Forth Wisdom

  • When you see ST tutorials in 100% HAL gui’s you’re not looking at the beginning of a RAD system that will revolutionise embedded design, you’re looking at the decline of civilisation and the barbarians are at your gates

  • Good engineering practice requires avoiding use of inappropriate tools. There are no silver bullets, but some tools will allow a bigger job to be finished faster and better - by letting you concentrate on the application’s problem* rather than the tools’ problems.

  • The mere mention of FORTH stimulates a violent immune reaction in many people second, perhaps, only to that induced by the utterance of the dreaded word “LISP.”

  • A Forther had written a program for dealing with Hamming codes.The manager sent it back to him and said that he wanted to see the actual program and not the description of what a Hamming code is. What better complement could a Forth programmer get ?

  • STM32 Peripheral Howto

    Read the reference manual for an hour
    Verify it doesn’t work as it should
    Curse
    Read the reference manual for 10 hours
    Try everything
    Accept the fact you still don’t understand what the hell is going on and try harder
    Use Forth to explore a wide range of tests, verify the results with assertions
    Finally understand what is required and wonder why the hell you didn’t get it the first time
    
  • C is often praised for being “close to the metal,” for being a “portable assembly language.” It was, once, but it hasn’t been since the 1970s; the underlying computational models of modern computers are nothing like the one that C represents, which was designed for a 1970s 16-bit minicomputer. https://www.theregister.com/2022/03/23/c_not_a_language/

GarthWilson

Sourced 02/07/2021 from http://forum.6502.org/viewtopic.php?f=9&t=777&start=135

For me, Forth is a means to help think about a modeled system. Even further, Forth helps in creating things to support such thinking. I’ve used several languages in my projects: C (plain, ++, #), Delphi, Turbo/Borland Pascal, Oberon (Active and Component Pascal), even Ada in one project. Every time, sooner or later, the thought came to me that one part or another would be better expressed in _____ <fill in the blank> language! When the project was in Delphi, I thought it about C. When it was in C, I thought it about Oberon…

Why did it happen regularly? Because all those languages had (and have) a strictly limited set of concepts and approaches to express or implement things.

But in Forth you don’t even have any syntax! You really only have one rule: put spaces between things you consider meaningful or significant. :D The concept of defining words is something so radically different from what you can show in all other (even possible) languages!

This is simply genius!

One has the simplest compiler with unlimited possibilities to express what was/is born between one’s ears! This compiler will never reach the limits of its complexity! Its ability to expand is infinite, without forfeiting its simplicity. You don’t have to add “new features” to a “compiler” itself. It stays the same; but you add new chunks of code to build only the needed structures and operations to implement your new ideas. No need to wait for a new version. No need to wait for a committee to finish a new standard.

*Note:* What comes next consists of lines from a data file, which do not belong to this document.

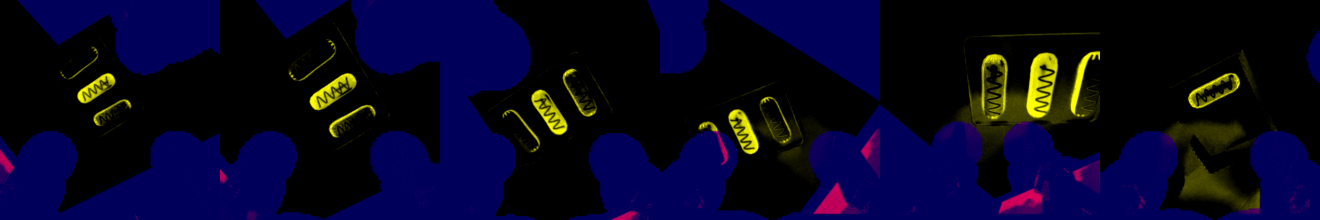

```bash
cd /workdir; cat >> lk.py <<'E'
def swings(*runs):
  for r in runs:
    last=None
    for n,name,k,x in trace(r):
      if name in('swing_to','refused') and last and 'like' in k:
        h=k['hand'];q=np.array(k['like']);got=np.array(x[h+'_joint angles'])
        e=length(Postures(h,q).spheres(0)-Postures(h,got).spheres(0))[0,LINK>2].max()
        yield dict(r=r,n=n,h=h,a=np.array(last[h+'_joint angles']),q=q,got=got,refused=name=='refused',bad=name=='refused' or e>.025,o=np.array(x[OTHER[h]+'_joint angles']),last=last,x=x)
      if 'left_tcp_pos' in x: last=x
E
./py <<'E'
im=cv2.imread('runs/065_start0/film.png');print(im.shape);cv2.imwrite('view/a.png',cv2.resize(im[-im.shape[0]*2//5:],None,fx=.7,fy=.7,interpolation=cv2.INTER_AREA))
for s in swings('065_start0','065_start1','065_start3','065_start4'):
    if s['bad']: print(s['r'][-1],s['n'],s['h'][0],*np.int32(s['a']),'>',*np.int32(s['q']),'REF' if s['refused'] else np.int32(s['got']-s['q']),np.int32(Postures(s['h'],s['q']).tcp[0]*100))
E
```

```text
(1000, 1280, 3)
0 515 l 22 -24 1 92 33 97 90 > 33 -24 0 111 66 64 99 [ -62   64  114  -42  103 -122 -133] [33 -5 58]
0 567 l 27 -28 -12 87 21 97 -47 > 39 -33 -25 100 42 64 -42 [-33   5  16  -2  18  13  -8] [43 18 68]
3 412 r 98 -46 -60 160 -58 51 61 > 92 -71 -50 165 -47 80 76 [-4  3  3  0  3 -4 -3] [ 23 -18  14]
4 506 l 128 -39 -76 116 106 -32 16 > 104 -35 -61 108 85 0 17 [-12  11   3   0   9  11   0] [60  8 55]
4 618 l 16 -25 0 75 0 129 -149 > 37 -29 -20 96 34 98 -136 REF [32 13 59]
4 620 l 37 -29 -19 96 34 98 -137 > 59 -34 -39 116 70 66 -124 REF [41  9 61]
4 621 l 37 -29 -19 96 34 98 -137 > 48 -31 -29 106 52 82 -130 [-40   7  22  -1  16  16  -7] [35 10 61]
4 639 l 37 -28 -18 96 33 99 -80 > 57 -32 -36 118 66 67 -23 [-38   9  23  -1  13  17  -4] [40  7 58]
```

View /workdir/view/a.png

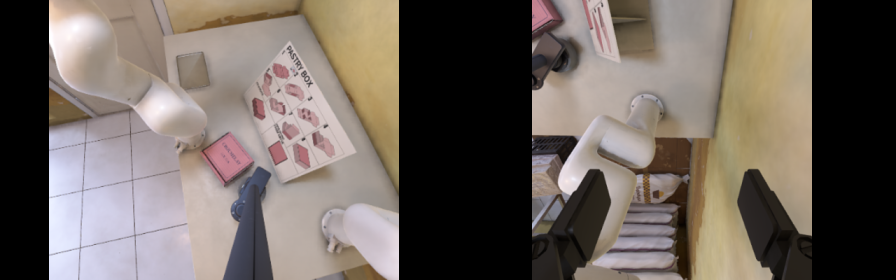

But this feature of Forth is what managers and bosses view as problematic. They have no standard scales and means of measurement to evaluate the progress in a project. They realize that they will have a big problem if they hire a forther and later need to find a replacement for a him/her. For a long time, I have preferred to not tell my colleagues and bosses that I like FORTH. Forth changes the thinking. And these changes are not viewed as positive by the mainstream programmer today. The mainstream is working differently.

Not Forth Exactly …

G.N.M. Tyrell has put forward the terms divergent and convergent to distinguish problems which cannot be solved by logical reasoning from those that can.

Life is being kept going by divergent problems which have to be lived.

Convergent problems do not exist in reality, but are created by a process of abstraction.

When they have been solved, the solution can be written down and passed to others, who can apply it without needing to reproduce the mental effort necessary to find it.

If this were the case with human relations well, I’m at a loss how to finish the sentence. There would be no more human relations but only mechanical reactions; life would be a living death.

Divergent problems, as it were, force a man to strain himself to a level above himself; they demand, and thus provoke the supply of, forces from a higher level, thus bringing love, beauty, goodness, and truth into our lives.

It is only with the help of these higher forces that the opposites can be reconciled in the living situation.